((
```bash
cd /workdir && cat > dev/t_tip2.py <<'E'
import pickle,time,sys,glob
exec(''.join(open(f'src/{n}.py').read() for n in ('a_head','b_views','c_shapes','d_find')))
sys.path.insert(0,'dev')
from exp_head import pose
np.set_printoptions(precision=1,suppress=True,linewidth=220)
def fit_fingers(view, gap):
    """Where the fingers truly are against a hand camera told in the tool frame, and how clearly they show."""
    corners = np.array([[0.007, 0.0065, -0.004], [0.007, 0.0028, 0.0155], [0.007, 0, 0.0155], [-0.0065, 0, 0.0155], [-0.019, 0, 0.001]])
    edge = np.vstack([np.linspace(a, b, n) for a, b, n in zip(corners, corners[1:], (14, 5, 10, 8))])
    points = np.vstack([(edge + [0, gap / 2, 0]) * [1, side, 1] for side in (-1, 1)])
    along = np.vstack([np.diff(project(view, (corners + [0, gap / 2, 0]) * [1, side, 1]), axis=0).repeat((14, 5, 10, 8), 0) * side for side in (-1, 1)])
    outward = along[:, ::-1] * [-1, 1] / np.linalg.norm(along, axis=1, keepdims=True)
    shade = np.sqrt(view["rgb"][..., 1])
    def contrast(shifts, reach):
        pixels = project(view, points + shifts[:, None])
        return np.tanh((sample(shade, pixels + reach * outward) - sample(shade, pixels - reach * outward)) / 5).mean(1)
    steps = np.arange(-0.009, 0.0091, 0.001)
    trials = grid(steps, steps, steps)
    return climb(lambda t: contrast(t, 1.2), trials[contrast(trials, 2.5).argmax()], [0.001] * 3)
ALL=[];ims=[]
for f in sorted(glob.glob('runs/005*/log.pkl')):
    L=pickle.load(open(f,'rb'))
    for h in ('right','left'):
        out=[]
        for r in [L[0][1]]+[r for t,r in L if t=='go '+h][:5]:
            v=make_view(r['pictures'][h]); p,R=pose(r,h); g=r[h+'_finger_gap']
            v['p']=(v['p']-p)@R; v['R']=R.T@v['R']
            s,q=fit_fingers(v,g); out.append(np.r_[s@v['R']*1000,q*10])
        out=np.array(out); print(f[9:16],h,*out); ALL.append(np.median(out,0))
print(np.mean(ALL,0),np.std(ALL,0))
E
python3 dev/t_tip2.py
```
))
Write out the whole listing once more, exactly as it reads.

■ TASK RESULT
```bash
cd /workdir && cat > dev/t_tip2.py <<'E'
import pickle,time,sys,glob
exec(''.join(open(f'src/{n}.py').read() for n in ('a_head','b_views','c_shapes','d_find')))
sys.path.insert(0,'dev')
from exp_head import pose
np.set_printoptions(precision=1,suppress=True,linewidth=220)
def fit_fingers(view, gap):
    """Where the fingers truly are against a hand camera told in the tool frame, and how clearly they show."""
    corners = np.array([[0.007, 0.0065, -0.004], [0.007, 0.0028, 0.0155], [0.007, 0, 0.0155], [-0.0065, 0, 0.0155], [-0.019, 0, 0.001]])
    edge = np.vstack([np.linspace(a, b, n) for a, b, n in zip(corners, corners[1:], (14, 5, 10, 8))])
    points = np.vstack([(edge + [0, gap / 2, 0]) * [1, side, 1] for side in (-1, 1)])
    along = np.vstack([np.diff(project(view, (corners + [0, gap / 2, 0]) * [1, side, 1]), axis=0).repeat((14, 5, 10, 8), 0) * side for side in (-1, 1)])
    outward = along[:, ::-1] * [-1, 1] / np.linalg.norm(along, axis=1, keepdims=True)
    shade = np.sqrt(view["rgb"][..., 1])
    def contrast(shifts, reach):
        pixels = project(view, points + shifts[:, None])
        return np.tanh((sample(shade, pixels + reach * outward) - sample(shade, pixels - reach * outward)) / 5).mean(1)
    steps = np.arange(-0.009, 0.0091, 0.001)
    trials = grid(steps, steps, steps)
    return climb(lambda t: contrast(t, 1.2), trials[contrast(trials, 2.5).argmax()], [0.001] * 3)
ALL=[];ims=[]
for f in sorted(glob.glob('runs/005*/log.pkl')):
    L=pickle.load(open(f,'rb'))
    for h in ('right','left'):
        out=[]
        for r in [L[0][1]]+[r for t,r in L if t=='go '+h][:5]:
            v=make_view(r['pictures'][h]); p,R=pose(r,h); g=r[h+'_finger_gap']
            v['p']=(v['p']-p)@R; v['R']=R.T@v['R']
            s,q=fit_fingers(v,g); out.append(np.r_[s@v['R']*1000,q*10])
        out=np.array(out); print(f[9:16],h,*out); ALL.append(np.median(out,0))
print(np.mean(ALL,0),np.std(ALL,0))
E
python3 dev/t_tip2.py
```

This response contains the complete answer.